With the continued growth of digital humanities scholarship—reflected in academic job opportunities, conference programming, library services, and college and university courses—accessing and discovering the output of this scholarship remains a challenge. Digital projects can have highly distributed components (e.g., codebooks, content, manuscripts), which can be difficult to connect as part of the same intellectual work. Conversely, when such components are too tightly bundled and isolated on project websites, they are hidden from networked search and discovery tools.

The project, Integrating Digital Humanities into the Web of Scholarship with SHARE, is co-led by Cynthia Hudson-Vitale, ARL visiting program officer for SHARE and data services coordinator at Washington University in St. Louis Libraries, and Judy Ruttenberg, ARL program director for strategic initiatives and co-director of SHARE. SHARE is a partnership between ARL and the Center for Open Science.

With NEH support, the project leads will use a mixed-methods approach, including surveys of DH centers and focus groups of librarians and scholars, to identify existing metadata models and registries for DH scholarship. This approach will help the project leads better understand the stewardship (and gaps therein) of scholarly assets created throughout a DH project’s life cycle. Following the requirements-gathering phase, this grant will support paid interns to create wireframes and prototypes for aggregating metadata about highly diverse DH assets and for search and discovery.

“We look forward to working with an expert advisory board and with our colleagues at the Council on Library and Information Resources (CLIR) to expand SHARE’s capacity and network within the digital humanities community,” said Tyler Walters, SHARE Stakeholder Committee chair and dean of University Libraries at Virginia Tech.

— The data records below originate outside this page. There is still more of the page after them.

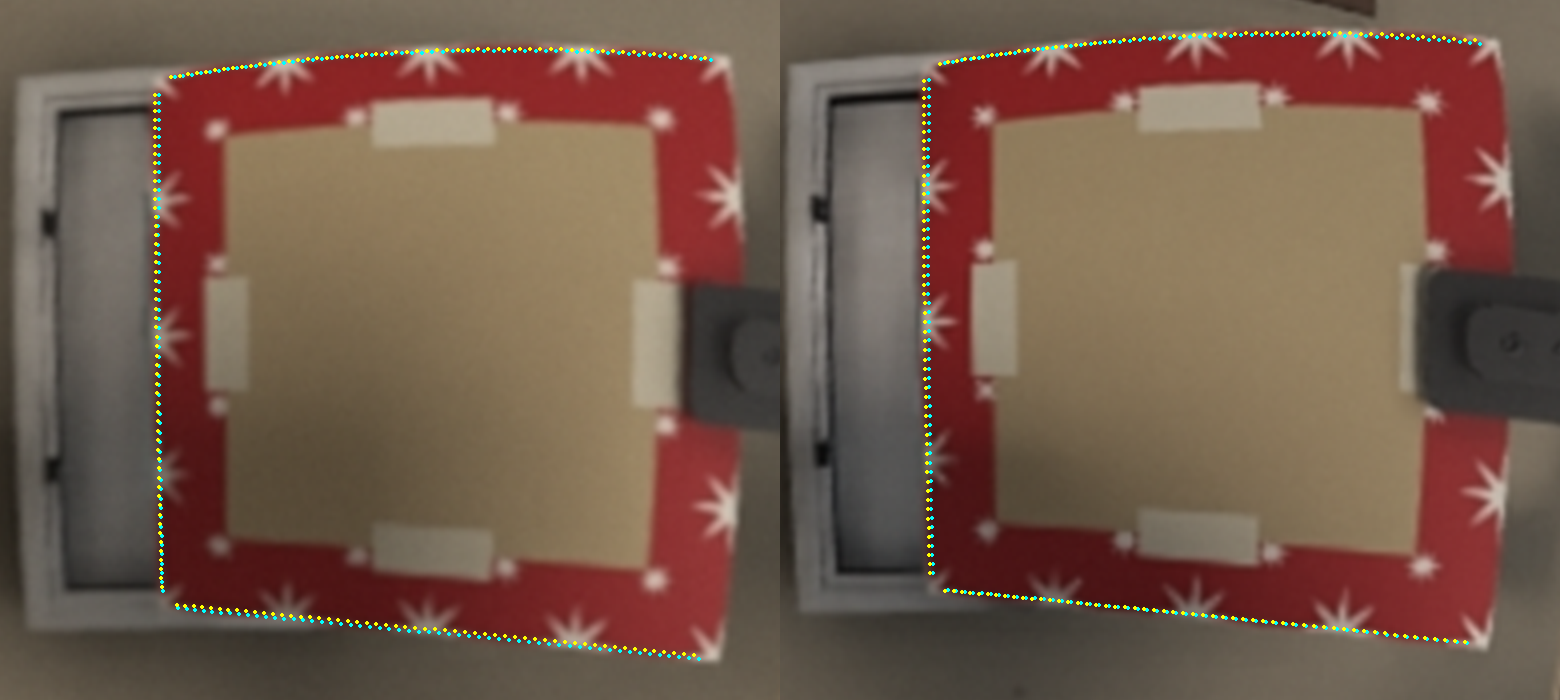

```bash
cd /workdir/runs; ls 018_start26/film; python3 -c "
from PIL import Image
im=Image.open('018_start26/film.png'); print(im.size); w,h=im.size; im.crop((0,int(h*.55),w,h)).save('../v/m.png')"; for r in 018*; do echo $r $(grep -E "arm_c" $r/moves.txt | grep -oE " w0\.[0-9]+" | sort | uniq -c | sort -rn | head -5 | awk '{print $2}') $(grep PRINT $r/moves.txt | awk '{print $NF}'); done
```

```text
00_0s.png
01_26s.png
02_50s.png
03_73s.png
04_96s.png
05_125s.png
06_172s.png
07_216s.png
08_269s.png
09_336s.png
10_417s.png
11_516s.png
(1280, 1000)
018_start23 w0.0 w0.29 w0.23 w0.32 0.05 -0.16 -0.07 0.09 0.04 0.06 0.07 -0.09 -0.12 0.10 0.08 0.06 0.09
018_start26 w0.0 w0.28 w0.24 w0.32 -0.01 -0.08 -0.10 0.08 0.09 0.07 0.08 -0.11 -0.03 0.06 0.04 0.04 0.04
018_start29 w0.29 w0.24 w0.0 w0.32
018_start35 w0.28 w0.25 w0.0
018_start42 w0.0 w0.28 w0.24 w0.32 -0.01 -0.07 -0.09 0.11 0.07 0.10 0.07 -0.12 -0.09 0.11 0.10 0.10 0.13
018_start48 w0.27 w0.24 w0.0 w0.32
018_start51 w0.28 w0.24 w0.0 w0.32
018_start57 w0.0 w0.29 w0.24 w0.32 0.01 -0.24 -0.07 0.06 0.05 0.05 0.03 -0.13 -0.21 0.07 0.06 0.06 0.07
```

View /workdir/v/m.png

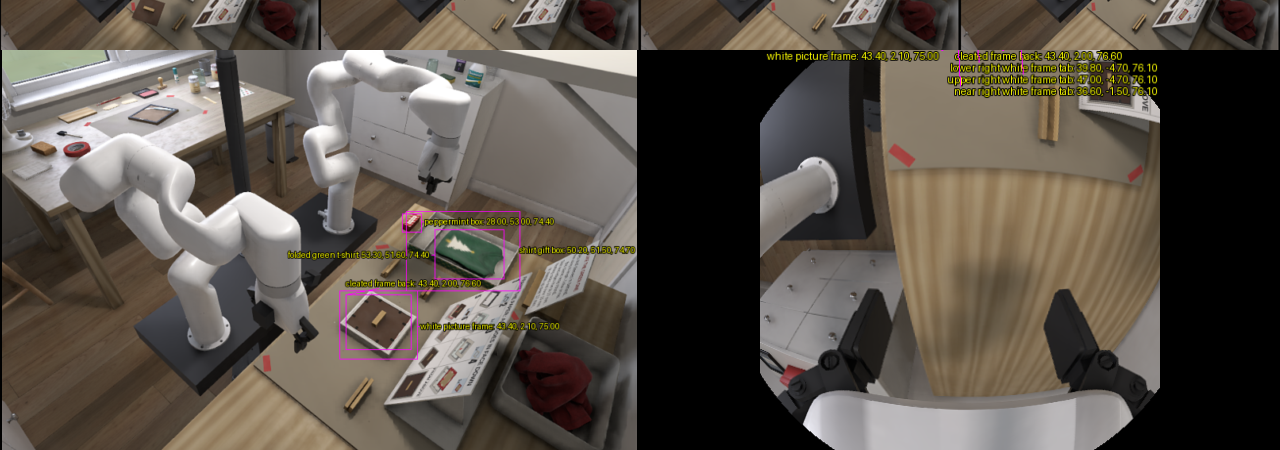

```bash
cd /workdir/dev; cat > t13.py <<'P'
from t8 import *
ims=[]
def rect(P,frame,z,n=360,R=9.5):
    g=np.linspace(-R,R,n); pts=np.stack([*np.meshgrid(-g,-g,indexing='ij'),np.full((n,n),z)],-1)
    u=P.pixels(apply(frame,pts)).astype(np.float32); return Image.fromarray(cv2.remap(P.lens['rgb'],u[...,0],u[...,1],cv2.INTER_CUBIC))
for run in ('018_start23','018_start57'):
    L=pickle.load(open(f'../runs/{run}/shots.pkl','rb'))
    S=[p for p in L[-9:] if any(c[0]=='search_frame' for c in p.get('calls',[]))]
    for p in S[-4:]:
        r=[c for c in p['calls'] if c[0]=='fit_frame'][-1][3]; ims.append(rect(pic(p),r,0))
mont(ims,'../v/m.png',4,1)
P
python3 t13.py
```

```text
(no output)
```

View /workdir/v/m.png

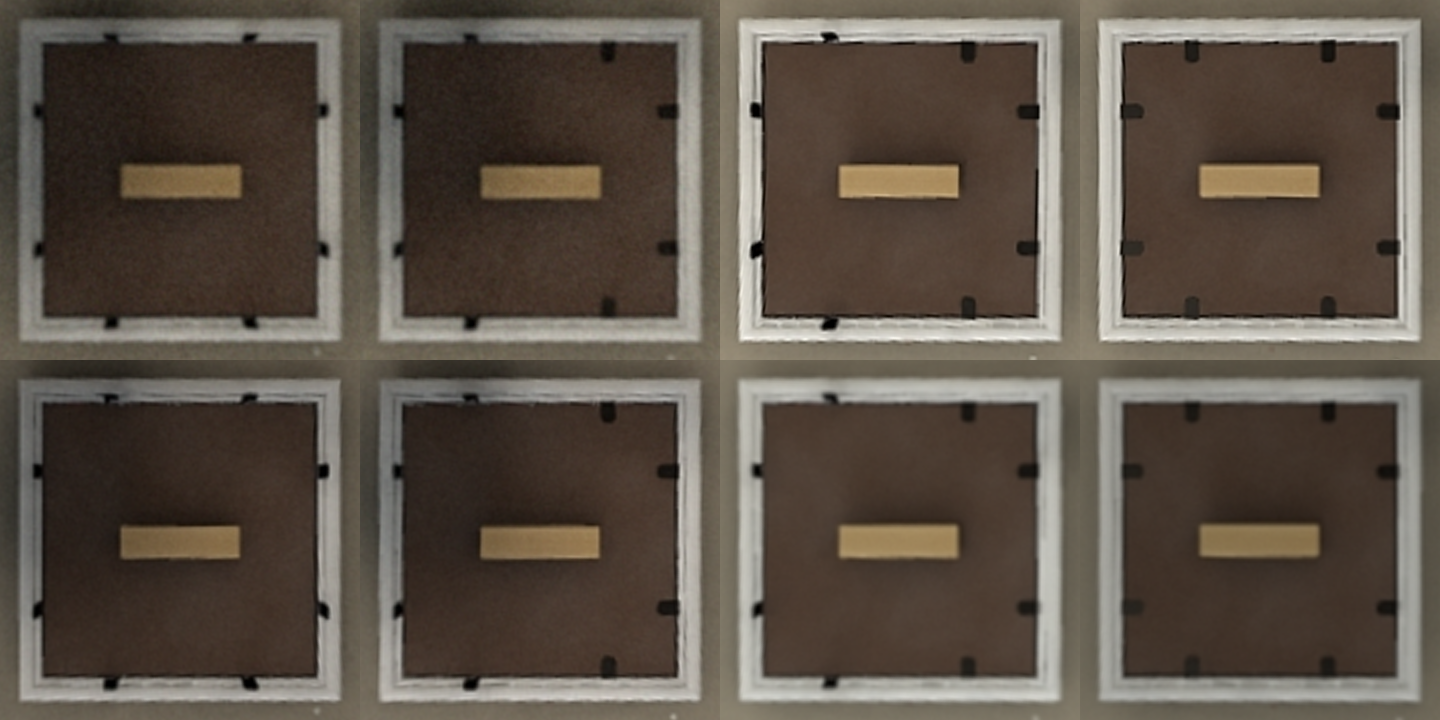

Advancing SHARE’s exposure to and use within the humanities will not only increase the visibility of humanities work on the scholarly web; it will also bring together multi-disciplinary communities using common tools and practices and inform future development of humanities-based digital repositories.


About the Association of Research Libraries

The Association of Research Libraries (ARL) is a nonprofit organization of 123 research libraries in the US and Canada. ARL’s mission is to influence the changing environment of scholarly communication and the public policies that affect research libraries and the diverse communities they serve. ARL pursues this mission by advancing the goals of its member research libraries, providing leadership in public and information policy to the scholarly and higher education communities, fostering the exchange of ideas and expertise, facilitating the emergence of new roles for research libraries, and shaping a future environment that leverages its interests with those of allied organizations. ARL is on the web at ARL.org.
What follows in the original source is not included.